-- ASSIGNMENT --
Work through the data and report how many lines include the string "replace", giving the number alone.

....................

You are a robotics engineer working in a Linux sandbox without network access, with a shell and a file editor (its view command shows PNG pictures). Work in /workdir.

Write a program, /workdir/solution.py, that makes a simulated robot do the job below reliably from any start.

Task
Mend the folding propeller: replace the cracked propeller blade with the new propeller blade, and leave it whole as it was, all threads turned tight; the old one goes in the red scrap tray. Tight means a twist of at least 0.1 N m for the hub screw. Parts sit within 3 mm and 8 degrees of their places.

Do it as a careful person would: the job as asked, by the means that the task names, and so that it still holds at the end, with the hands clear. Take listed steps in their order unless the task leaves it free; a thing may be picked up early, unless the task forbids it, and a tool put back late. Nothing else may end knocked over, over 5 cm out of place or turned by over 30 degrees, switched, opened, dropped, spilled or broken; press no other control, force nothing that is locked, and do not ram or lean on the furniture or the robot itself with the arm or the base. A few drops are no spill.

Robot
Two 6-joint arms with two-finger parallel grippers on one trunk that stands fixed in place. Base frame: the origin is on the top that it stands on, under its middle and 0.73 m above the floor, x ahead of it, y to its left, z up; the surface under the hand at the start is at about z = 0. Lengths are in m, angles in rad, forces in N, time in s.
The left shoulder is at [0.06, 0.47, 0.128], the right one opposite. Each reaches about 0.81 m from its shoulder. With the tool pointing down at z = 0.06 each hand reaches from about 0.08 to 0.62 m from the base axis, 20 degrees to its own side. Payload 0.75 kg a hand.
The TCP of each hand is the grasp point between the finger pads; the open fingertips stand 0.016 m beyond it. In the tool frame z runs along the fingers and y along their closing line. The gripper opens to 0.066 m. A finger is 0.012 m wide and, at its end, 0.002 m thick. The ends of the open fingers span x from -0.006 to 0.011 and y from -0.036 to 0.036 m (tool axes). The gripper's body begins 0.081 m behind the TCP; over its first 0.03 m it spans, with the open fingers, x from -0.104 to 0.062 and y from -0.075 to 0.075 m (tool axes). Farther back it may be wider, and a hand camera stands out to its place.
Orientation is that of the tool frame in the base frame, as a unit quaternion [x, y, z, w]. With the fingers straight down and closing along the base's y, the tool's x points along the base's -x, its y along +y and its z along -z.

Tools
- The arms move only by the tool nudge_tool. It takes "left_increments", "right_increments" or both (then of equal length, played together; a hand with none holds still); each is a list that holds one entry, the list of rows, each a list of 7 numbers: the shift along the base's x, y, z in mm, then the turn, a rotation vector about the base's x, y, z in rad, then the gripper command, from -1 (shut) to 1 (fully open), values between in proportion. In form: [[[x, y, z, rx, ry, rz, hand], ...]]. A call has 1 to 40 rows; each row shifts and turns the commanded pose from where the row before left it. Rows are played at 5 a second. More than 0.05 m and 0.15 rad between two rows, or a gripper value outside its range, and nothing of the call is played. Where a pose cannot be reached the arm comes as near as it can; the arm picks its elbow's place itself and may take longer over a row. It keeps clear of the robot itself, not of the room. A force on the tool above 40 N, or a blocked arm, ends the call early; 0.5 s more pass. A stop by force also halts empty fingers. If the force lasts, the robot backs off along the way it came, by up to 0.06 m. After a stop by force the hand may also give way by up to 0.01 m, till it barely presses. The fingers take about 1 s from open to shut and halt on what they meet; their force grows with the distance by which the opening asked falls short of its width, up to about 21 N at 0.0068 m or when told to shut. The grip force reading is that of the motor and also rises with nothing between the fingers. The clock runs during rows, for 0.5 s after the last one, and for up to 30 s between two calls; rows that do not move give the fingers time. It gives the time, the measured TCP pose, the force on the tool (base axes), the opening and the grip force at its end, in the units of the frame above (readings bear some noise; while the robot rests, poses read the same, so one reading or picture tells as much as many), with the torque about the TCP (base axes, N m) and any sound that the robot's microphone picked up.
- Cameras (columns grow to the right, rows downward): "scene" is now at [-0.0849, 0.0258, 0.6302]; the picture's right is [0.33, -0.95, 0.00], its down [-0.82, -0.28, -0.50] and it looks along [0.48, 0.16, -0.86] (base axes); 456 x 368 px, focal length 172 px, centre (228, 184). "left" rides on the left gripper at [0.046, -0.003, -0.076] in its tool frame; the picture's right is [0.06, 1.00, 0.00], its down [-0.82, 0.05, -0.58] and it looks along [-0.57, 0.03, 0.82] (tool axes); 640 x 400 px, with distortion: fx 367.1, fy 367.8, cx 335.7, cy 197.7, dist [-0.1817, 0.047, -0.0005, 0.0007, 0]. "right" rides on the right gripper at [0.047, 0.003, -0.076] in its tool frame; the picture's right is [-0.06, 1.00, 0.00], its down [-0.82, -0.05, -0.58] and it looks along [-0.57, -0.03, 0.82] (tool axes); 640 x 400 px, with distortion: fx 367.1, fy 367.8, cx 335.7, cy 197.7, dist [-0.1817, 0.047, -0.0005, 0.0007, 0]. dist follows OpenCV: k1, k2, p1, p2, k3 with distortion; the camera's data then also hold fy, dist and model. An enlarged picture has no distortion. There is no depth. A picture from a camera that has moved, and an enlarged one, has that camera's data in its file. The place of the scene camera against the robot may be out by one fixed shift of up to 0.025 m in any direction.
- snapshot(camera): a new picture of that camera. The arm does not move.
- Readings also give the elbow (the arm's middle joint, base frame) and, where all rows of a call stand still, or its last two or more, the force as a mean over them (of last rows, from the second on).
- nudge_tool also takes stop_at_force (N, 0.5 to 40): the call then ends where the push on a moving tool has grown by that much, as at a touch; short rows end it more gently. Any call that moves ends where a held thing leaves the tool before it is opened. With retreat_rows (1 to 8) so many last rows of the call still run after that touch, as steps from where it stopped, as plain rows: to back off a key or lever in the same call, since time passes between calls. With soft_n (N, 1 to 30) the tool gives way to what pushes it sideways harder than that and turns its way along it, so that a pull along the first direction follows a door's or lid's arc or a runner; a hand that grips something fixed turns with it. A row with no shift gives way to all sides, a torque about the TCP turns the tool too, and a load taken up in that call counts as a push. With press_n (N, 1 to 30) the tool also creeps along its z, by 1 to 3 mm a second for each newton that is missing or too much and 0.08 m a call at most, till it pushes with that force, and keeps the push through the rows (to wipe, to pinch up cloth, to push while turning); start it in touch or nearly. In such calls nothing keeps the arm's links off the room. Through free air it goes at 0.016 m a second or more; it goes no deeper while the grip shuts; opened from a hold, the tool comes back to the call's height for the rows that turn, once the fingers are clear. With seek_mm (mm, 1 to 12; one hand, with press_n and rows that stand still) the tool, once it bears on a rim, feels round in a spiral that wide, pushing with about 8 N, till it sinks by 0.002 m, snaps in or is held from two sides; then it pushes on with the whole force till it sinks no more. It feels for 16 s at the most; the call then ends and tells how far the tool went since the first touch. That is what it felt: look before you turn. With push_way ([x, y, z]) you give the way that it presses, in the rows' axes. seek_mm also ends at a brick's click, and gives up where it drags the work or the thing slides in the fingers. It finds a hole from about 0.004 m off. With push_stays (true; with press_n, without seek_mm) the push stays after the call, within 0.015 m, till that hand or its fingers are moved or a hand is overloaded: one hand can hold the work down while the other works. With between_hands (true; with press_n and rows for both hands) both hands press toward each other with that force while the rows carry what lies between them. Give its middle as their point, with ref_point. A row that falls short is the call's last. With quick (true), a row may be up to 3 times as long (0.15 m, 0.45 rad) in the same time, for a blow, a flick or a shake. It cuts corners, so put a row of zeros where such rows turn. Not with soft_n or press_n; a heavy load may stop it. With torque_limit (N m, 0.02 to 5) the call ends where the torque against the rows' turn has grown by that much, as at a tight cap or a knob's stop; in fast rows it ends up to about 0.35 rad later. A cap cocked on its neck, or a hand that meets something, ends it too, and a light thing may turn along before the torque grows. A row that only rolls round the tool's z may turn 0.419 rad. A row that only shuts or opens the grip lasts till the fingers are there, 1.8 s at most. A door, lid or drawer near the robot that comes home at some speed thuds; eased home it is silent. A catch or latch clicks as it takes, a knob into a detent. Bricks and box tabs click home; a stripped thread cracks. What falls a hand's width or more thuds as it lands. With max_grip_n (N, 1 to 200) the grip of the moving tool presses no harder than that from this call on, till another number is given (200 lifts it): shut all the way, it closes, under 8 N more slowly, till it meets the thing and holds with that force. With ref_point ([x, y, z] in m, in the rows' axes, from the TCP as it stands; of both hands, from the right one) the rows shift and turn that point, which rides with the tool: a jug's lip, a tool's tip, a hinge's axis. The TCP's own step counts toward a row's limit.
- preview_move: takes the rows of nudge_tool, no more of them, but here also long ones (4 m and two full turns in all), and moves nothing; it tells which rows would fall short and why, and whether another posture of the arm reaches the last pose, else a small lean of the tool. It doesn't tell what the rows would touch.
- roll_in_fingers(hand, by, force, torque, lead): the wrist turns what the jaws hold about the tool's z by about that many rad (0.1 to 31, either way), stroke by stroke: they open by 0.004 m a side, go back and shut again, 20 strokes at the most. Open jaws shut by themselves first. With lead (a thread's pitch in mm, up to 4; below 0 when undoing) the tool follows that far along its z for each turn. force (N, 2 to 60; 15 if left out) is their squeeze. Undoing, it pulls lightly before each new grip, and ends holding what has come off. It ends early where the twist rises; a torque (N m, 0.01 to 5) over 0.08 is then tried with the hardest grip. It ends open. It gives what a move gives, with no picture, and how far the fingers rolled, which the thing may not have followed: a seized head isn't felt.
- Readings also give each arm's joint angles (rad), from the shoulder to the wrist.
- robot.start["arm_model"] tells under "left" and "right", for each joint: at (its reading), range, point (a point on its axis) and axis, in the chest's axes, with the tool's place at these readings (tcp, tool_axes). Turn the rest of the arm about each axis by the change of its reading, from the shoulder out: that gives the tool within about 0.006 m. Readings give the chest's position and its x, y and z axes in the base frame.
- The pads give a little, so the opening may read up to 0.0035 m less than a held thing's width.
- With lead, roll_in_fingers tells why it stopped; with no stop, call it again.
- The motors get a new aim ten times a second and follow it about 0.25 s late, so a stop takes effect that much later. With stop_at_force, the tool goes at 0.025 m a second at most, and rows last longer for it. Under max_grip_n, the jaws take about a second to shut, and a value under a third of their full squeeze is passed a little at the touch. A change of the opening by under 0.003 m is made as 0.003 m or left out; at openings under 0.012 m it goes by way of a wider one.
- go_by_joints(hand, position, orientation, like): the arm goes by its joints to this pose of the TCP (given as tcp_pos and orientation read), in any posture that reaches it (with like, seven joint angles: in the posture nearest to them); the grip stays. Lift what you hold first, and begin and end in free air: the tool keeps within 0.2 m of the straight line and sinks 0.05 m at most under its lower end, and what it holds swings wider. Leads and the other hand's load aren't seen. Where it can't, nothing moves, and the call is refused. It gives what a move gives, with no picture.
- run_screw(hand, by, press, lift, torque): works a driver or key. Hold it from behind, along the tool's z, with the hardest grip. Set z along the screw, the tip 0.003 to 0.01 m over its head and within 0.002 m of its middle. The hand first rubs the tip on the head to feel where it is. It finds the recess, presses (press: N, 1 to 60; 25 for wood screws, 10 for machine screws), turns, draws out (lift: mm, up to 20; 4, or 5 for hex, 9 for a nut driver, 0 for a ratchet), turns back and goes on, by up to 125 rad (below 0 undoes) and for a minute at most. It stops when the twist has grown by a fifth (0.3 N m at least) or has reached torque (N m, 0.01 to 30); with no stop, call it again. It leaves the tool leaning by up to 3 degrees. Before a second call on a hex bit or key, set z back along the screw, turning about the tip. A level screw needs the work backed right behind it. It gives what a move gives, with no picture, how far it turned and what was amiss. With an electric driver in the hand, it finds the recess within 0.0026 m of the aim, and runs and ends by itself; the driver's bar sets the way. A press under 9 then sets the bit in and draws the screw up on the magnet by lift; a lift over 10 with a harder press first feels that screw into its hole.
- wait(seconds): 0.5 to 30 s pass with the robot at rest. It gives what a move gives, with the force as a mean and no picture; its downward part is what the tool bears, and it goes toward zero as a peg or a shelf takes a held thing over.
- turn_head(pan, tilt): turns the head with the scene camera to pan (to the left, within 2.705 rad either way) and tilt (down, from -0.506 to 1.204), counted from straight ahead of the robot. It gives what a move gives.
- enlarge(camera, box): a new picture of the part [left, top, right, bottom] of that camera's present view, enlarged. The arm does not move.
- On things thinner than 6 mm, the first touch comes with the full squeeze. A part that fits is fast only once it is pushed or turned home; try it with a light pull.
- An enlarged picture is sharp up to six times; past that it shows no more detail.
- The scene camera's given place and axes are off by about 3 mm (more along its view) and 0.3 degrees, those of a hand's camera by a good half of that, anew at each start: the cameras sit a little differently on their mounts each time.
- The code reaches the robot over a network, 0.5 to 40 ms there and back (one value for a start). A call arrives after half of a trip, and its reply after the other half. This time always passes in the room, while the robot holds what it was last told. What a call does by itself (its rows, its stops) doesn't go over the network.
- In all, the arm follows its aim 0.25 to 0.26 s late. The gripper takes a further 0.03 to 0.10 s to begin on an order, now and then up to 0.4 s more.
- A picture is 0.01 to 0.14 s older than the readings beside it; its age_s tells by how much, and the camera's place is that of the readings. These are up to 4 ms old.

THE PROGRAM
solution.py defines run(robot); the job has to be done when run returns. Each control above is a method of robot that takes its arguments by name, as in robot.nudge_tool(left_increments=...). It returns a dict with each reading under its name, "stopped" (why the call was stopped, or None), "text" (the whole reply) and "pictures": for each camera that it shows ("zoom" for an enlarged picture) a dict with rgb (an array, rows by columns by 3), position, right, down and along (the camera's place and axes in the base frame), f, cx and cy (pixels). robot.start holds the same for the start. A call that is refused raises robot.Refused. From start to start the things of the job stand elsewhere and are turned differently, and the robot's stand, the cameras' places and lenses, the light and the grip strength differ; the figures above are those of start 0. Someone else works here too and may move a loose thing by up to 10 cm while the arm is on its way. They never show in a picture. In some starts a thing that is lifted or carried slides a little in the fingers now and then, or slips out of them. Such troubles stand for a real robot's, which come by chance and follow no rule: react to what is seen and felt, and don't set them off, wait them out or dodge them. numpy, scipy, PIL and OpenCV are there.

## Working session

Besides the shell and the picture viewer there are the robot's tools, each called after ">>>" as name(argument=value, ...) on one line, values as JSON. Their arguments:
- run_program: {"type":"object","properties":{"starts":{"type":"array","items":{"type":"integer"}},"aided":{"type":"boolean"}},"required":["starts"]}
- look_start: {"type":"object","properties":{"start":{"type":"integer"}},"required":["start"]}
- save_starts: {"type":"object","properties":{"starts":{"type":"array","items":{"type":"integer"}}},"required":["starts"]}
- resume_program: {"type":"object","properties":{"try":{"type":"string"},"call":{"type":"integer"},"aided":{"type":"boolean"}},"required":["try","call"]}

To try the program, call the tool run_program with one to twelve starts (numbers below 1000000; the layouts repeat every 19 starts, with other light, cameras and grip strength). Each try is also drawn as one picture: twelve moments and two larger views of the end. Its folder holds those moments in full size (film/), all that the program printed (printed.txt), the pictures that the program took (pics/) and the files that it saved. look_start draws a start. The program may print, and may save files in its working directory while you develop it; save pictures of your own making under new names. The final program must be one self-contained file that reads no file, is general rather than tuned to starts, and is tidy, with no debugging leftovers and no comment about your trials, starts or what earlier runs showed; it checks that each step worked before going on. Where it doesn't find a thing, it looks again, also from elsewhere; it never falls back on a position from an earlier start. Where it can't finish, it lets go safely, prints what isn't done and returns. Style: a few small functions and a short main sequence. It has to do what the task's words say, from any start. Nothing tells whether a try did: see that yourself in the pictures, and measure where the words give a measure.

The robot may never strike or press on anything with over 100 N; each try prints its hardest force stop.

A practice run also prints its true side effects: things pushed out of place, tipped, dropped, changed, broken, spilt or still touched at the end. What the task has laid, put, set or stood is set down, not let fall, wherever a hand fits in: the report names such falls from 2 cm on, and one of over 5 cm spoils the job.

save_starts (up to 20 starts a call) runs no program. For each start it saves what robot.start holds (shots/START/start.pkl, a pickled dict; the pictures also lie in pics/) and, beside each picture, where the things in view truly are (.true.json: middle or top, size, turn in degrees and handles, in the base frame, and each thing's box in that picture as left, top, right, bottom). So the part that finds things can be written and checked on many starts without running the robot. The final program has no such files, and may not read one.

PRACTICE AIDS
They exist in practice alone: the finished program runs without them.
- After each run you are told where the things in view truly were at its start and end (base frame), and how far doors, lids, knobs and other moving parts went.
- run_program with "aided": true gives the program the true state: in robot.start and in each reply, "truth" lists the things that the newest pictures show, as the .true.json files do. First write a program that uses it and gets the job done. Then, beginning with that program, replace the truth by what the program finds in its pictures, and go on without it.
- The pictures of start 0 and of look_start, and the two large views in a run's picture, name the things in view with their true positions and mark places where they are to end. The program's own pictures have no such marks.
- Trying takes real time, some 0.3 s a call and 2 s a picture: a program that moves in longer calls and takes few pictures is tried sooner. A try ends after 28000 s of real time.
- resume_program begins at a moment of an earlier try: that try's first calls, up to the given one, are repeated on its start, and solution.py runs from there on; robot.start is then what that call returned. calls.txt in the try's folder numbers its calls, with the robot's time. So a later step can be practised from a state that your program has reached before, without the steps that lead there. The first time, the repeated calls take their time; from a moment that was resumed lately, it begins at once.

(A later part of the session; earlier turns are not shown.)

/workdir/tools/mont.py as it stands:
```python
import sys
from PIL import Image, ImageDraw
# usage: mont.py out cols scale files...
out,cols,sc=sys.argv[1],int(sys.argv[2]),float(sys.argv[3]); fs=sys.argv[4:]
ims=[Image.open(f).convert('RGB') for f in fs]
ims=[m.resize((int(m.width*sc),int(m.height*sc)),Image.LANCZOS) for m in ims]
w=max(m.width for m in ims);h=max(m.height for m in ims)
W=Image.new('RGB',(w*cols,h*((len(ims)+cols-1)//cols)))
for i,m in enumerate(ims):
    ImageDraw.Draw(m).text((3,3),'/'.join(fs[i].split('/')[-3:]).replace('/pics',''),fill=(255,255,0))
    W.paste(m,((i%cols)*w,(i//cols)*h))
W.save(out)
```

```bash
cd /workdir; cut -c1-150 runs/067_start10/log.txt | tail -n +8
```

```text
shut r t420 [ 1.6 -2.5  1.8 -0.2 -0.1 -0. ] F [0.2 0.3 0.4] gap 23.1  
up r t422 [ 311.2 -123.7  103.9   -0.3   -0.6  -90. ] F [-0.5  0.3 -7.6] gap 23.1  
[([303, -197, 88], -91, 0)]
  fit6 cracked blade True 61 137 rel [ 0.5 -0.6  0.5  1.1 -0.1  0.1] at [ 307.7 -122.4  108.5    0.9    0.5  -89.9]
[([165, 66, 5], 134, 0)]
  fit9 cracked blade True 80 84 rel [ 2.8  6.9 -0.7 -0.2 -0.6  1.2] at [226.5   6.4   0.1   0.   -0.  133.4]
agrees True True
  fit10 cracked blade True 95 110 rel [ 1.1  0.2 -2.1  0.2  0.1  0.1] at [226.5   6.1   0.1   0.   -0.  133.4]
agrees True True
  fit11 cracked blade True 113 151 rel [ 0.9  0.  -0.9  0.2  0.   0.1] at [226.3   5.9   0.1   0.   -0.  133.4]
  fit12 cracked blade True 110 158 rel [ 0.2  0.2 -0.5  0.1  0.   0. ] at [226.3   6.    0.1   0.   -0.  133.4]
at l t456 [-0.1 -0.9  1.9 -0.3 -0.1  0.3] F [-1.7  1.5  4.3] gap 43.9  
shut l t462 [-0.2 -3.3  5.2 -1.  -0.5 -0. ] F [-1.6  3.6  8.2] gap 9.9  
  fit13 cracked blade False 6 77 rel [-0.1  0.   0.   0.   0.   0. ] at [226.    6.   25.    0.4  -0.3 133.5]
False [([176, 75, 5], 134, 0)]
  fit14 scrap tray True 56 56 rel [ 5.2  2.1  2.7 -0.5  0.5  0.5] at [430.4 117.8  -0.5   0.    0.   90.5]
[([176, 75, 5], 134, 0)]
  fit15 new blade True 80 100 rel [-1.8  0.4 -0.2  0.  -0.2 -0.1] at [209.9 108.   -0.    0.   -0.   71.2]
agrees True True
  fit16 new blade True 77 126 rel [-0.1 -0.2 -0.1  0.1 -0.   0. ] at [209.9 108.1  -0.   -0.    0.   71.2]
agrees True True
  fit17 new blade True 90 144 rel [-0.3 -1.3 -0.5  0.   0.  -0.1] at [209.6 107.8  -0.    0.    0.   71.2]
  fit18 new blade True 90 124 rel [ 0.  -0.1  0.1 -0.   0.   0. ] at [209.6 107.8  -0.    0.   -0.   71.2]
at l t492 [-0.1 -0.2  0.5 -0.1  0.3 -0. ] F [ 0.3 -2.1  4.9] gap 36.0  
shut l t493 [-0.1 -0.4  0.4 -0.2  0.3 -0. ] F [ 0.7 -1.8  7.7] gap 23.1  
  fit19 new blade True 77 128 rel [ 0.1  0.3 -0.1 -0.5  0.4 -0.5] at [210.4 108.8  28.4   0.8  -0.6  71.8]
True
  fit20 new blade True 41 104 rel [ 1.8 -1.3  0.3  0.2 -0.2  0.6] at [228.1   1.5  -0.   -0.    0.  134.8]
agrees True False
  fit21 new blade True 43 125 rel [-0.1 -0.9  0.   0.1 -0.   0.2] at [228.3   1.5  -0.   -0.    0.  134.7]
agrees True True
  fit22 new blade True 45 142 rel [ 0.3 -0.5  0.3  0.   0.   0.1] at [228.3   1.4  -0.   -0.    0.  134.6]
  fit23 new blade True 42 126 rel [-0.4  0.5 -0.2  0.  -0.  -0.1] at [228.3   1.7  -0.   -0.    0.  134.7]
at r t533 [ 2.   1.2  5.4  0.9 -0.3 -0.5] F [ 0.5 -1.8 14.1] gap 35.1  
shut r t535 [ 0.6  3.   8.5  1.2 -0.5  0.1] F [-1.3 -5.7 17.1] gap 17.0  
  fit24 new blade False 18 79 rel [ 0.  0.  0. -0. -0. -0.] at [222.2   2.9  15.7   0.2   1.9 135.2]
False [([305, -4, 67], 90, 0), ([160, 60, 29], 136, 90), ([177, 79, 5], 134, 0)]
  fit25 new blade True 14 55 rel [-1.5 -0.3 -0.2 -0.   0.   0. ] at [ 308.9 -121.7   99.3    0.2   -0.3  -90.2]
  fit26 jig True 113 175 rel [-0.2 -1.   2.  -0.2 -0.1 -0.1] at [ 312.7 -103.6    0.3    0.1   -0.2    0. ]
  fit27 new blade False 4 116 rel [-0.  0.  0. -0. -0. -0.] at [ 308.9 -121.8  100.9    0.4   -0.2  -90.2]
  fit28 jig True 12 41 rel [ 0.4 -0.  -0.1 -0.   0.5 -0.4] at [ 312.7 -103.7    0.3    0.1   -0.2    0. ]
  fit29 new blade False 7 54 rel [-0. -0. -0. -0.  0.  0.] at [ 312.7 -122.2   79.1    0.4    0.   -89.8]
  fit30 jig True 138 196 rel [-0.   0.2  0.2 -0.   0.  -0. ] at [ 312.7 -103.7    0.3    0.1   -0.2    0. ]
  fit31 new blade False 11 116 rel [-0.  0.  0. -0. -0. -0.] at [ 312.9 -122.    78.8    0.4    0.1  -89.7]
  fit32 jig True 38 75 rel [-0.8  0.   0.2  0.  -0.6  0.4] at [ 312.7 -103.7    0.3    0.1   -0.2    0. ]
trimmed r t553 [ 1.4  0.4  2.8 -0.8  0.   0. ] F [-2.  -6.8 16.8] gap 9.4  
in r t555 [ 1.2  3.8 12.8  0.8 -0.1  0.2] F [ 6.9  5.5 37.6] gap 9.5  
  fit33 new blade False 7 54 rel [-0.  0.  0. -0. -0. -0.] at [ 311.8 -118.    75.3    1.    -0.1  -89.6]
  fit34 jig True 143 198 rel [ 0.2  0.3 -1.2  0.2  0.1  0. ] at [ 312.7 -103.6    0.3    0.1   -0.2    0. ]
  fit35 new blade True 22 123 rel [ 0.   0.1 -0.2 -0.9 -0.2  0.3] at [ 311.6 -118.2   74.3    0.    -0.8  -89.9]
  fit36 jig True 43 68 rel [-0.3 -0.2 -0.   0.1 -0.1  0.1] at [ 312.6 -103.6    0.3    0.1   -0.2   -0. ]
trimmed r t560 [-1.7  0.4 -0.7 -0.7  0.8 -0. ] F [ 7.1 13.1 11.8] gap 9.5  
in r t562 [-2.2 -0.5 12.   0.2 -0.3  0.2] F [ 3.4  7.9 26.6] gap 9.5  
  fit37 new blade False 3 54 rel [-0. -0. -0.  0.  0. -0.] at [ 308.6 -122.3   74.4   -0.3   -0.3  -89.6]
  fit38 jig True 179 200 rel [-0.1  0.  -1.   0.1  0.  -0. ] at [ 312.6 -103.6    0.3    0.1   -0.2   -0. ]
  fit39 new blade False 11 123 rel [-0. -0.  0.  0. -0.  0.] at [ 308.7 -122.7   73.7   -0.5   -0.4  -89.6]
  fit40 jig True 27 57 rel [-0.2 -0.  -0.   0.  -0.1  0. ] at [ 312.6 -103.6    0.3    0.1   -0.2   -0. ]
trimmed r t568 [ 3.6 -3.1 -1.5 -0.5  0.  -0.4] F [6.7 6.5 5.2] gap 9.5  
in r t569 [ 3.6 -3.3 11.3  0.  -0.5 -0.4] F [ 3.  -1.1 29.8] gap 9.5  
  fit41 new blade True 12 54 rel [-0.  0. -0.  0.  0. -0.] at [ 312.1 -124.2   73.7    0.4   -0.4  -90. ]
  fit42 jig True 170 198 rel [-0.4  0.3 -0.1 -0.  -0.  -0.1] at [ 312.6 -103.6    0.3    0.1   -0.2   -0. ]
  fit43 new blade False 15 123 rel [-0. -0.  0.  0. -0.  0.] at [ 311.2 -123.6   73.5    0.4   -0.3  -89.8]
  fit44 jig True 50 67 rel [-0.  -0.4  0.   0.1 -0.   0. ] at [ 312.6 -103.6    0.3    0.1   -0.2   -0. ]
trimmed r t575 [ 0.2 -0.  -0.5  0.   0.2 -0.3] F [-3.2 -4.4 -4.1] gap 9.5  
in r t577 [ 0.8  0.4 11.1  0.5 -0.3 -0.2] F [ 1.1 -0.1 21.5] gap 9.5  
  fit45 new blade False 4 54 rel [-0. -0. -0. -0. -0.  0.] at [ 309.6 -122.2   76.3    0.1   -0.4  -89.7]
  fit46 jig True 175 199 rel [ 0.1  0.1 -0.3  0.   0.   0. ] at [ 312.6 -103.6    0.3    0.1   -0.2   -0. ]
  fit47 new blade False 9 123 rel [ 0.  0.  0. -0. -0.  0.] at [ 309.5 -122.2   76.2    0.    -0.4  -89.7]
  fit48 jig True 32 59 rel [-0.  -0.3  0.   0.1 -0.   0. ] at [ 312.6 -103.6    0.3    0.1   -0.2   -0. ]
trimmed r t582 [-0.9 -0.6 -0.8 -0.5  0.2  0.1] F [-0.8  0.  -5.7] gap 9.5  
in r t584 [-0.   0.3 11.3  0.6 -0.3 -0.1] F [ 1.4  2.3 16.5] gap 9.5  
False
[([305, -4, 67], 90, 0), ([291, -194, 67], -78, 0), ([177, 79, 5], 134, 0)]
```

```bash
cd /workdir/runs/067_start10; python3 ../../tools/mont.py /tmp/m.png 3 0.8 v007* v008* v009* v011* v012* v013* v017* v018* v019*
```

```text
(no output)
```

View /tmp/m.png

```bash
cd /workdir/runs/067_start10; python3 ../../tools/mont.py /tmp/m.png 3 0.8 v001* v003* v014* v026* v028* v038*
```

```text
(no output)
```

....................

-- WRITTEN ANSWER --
3